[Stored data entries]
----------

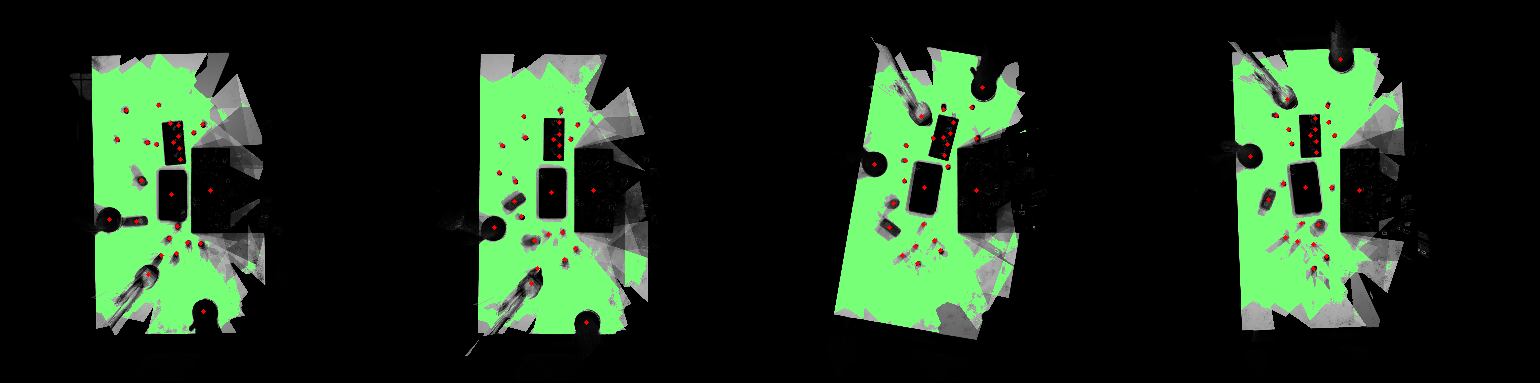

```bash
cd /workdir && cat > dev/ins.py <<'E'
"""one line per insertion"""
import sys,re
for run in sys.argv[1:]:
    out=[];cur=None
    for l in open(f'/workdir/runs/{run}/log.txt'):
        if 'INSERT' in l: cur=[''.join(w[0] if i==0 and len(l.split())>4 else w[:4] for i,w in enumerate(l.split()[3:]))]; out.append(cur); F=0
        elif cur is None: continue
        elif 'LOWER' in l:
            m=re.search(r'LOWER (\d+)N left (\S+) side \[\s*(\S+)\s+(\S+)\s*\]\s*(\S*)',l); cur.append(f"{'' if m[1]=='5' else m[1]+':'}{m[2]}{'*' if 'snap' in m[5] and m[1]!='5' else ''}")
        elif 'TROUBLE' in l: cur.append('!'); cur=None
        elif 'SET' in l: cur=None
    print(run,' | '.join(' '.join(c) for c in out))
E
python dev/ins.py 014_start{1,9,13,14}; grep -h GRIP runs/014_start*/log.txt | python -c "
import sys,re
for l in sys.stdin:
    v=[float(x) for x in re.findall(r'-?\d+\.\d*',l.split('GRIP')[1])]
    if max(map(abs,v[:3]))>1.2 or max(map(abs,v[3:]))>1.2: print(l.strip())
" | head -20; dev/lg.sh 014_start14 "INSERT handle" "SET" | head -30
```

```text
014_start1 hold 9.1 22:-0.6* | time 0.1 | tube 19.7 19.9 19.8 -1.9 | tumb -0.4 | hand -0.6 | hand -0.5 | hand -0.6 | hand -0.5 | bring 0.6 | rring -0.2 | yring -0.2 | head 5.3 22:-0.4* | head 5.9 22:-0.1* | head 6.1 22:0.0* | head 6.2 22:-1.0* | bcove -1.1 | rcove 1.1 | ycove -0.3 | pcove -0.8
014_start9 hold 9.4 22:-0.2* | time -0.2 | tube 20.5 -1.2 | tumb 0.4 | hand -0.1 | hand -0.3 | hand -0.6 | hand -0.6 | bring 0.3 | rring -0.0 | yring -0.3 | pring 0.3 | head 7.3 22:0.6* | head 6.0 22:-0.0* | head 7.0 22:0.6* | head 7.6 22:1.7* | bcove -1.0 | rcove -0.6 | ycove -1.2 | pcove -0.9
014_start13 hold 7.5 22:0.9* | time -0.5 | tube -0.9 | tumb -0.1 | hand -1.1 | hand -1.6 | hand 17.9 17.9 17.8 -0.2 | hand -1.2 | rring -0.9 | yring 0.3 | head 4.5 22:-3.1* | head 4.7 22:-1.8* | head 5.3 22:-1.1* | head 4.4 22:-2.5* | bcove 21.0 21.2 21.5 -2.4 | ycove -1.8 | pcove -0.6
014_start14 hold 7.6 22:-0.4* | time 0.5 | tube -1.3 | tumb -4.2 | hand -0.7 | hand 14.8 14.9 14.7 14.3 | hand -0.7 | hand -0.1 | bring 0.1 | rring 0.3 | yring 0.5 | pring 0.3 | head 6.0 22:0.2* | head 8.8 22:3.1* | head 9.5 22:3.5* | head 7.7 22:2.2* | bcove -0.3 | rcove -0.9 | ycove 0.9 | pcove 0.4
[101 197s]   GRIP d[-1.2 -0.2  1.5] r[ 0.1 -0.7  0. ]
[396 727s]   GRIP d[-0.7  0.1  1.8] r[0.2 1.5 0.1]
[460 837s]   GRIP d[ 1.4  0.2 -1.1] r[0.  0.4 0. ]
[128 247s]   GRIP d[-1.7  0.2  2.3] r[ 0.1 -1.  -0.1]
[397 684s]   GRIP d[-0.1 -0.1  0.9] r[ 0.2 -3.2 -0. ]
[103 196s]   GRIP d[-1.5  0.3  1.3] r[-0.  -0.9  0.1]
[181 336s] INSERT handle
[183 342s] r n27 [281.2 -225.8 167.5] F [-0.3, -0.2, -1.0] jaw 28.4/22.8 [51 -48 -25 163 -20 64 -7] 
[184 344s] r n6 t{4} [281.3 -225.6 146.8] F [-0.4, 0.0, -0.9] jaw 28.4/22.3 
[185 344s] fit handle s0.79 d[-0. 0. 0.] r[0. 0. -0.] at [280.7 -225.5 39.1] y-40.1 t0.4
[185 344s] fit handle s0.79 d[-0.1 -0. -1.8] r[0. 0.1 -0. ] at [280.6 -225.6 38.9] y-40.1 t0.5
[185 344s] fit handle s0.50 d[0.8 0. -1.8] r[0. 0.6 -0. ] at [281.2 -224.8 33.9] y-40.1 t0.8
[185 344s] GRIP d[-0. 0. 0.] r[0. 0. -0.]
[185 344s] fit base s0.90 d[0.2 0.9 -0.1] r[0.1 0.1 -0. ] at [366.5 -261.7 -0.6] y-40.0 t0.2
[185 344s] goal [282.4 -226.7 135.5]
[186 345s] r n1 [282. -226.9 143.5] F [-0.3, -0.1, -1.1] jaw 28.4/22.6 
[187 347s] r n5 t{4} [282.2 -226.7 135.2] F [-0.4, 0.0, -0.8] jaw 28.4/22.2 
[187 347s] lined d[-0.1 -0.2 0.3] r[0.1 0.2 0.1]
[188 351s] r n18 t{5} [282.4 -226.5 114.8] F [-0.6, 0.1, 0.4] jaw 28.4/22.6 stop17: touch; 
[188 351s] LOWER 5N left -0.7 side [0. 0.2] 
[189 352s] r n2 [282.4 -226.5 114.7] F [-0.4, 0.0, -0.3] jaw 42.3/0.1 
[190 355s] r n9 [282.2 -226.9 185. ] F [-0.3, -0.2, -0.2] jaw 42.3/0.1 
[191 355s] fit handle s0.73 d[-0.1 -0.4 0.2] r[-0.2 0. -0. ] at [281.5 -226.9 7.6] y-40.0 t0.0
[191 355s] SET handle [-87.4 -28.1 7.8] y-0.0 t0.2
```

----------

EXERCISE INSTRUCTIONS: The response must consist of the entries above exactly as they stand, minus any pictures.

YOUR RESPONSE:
```bash
cd /workdir && cat > dev/ins.py <<'E'
"""one line per insertion"""
import sys,re
for run in sys.argv[1:]:
    out=[];cur=None
    for l in open(f'/workdir/runs/{run}/log.txt'):
        if 'INSERT' in l: cur=[''.join(w[0] if i==0 and len(l.split())>4 else w[:4] for i,w in enumerate(l.split()[3:]))]; out.append(cur); F=0
        elif cur is None: continue
        elif 'LOWER' in l:
            m=re.search(r'LOWER (\d+)N left (\S+) side \[\s*(\S+)\s+(\S+)\s*\]\s*(\S*)',l); cur.append(f"{'' if m[1]=='5' else m[1]+':'}{m[2]}{'*' if 'snap' in m[5] and m[1]!='5' else ''}")
        elif 'TROUBLE' in l: cur.append('!'); cur=None
        elif 'SET' in l: cur=None
    print(run,' | '.join(' '.join(c) for c in out))
E
python dev/ins.py 014_start{1,9,13,14}; grep -h GRIP runs/014_start*/log.txt | python -c "
import sys,re
for l in sys.stdin:
    v=[float(x) for x in re.findall(r'-?\d+\.\d*',l.split('GRIP')[1])]
    if max(map(abs,v[:3]))>1.2 or max(map(abs,v[3:]))>1.2: print(l.strip())
" | head -20; dev/lg.sh 014_start14 "INSERT handle" "SET" | head -30
```

```text
014_start1 hold 9.1 22:-0.6* | time 0.1 | tube 19.7 19.9 19.8 -1.9 | tumb -0.4 | hand -0.6 | hand -0.5 | hand -0.6 | hand -0.5 | bring 0.6 | rring -0.2 | yring -0.2 | head 5.3 22:-0.4* | head 5.9 22:-0.1* | head 6.1 22:0.0* | head 6.2 22:-1.0* | bcove -1.1 | rcove 1.1 | ycove -0.3 | pcove -0.8
014_start9 hold 9.4 22:-0.2* | time -0.2 | tube 20.5 -1.2 | tumb 0.4 | hand -0.1 | hand -0.3 | hand -0.6 | hand -0.6 | bring 0.3 | rring -0.0 | yring -0.3 | pring 0.3 | head 7.3 22:0.6* | head 6.0 22:-0.0* | head 7.0 22:0.6* | head 7.6 22:1.7* | bcove -1.0 | rcove -0.6 | ycove -1.2 | pcove -0.9
014_start13 hold 7.5 22:0.9* | time -0.5 | tube -0.9 | tumb -0.1 | hand -1.1 | hand -1.6 | hand 17.9 17.9 17.8 -0.2 | hand -1.2 | rring -0.9 | yring 0.3 | head 4.5 22:-3.1* | head 4.7 22:-1.8* | head 5.3 22:-1.1* | head 4.4 22:-2.5* | bcove 21.0 21.2 21.5 -2.4 | ycove -1.8 | pcove -0.6
014_start14 hold 7.6 22:-0.4* | time 0.5 | tube -1.3 | tumb -4.2 | hand -0.7 | hand 14.8 14.9 14.7 14.3 | hand -0.7 | hand -0.1 | bring 0.1 | rring 0.3 | yring 0.5 | pring 0.3 | head 6.0 22:0.2* | head 8.8 22:3.1* | head 9.5 22:3.5* | head 7.7 22:2.2* | bcove -0.3 | rcove -0.9 | ycove 0.9 | pcove 0.4
[101 197s]   GRIP d[-1.2 -0.2  1.5] r[ 0.1 -0.7  0. ]
[396 727s]   GRIP d[-0.7  0.1  1.8] r[0.2 1.5 0.1]
[460 837s]   GRIP d[ 1.4  0.2 -1.1] r[0.  0.4 0. ]
[128 247s]   GRIP d[-1.7  0.2  2.3] r[ 0.1 -1.  -0.1]
[397 684s]   GRIP d[-0.1 -0.1  0.9] r[ 0.2 -3.2 -0. ]
[103 196s]   GRIP d[-1.5  0.3  1.3] r[-0.  -0.9  0.1]
[181 336s] INSERT handle
[183 342s] r n27 [281.2 -225.8 167.5] F [-0.3, -0.2, -1.0] jaw 28.4/22.8 [51 -48 -25 163 -20 64 -7] 
[184 344s] r n6 t{4} [281.3 -225.6 146.8] F [-0.4, 0.0, -0.9] jaw 28.4/22.3 
[185 344s] fit handle s0.79 d[-0. 0. 0.] r[0. 0. -0.] at [280.7 -225.5 39.1] y-40.1 t0.4
[185 344s] fit handle s0.79 d[-0.1 -0. -1.8] r[0. 0.1 -0. ] at [280.6 -225.6 38.9] y-40.1 t0.5
[185 344s] fit handle s0.50 d[0.8 0. -1.8] r[0. 0.6 -0. ] at [281.2 -224.8 33.9] y-40.1 t0.8
[185 344s] GRIP d[-0. 0. 0.] r[0. 0. -0.]
[185 344s] fit base s0.90 d[0.2 0.9 -0.1] r[0.1 0.1 -0. ] at [366.5 -261.7 -0.6] y-40.0 t0.2
[185 344s] goal [282.4 -226.7 135.5]
[186 345s] r n1 [282. -226.9 143.5] F [-0.3, -0.1, -1.1] jaw 28.4/22.6 
[187 347s] r n5 t{4} [282.2 -226.7 135.2] F [-0.4, 0.0, -0.8] jaw 28.4/22.2 
[187 347s] lined d[-0.1 -0.2 0.3] r[0.1 0.2 0.1]
[188 351s] r n18 t{5} [282.4 -226.5 114.8] F [-0.6, 0.1, 0.4] jaw 28.4/22.6 stop17: touch; 
[188 351s] LOWER 5N left -0.7 side [0. 0.2] 
[189 352s] r n2 [282.4 -226.5 114.7] F [-0.4, 0.0, -0.3] jaw 42.3/0.1 
[190 355s] r n9 [282.2 -226.9 185. ] F [-0.3, -0.2, -0.2] jaw 42.3/0.1 
[191 355s] fit handle s0.73 d[-0.1 -0.4 0.2] r[-0.2 0. -0. ] at [281.5 -226.9 7.6] y-40.0 t0.0
[191 355s] SET handle [-87.4 -28.1 7.8] y-0.0 t0.2
```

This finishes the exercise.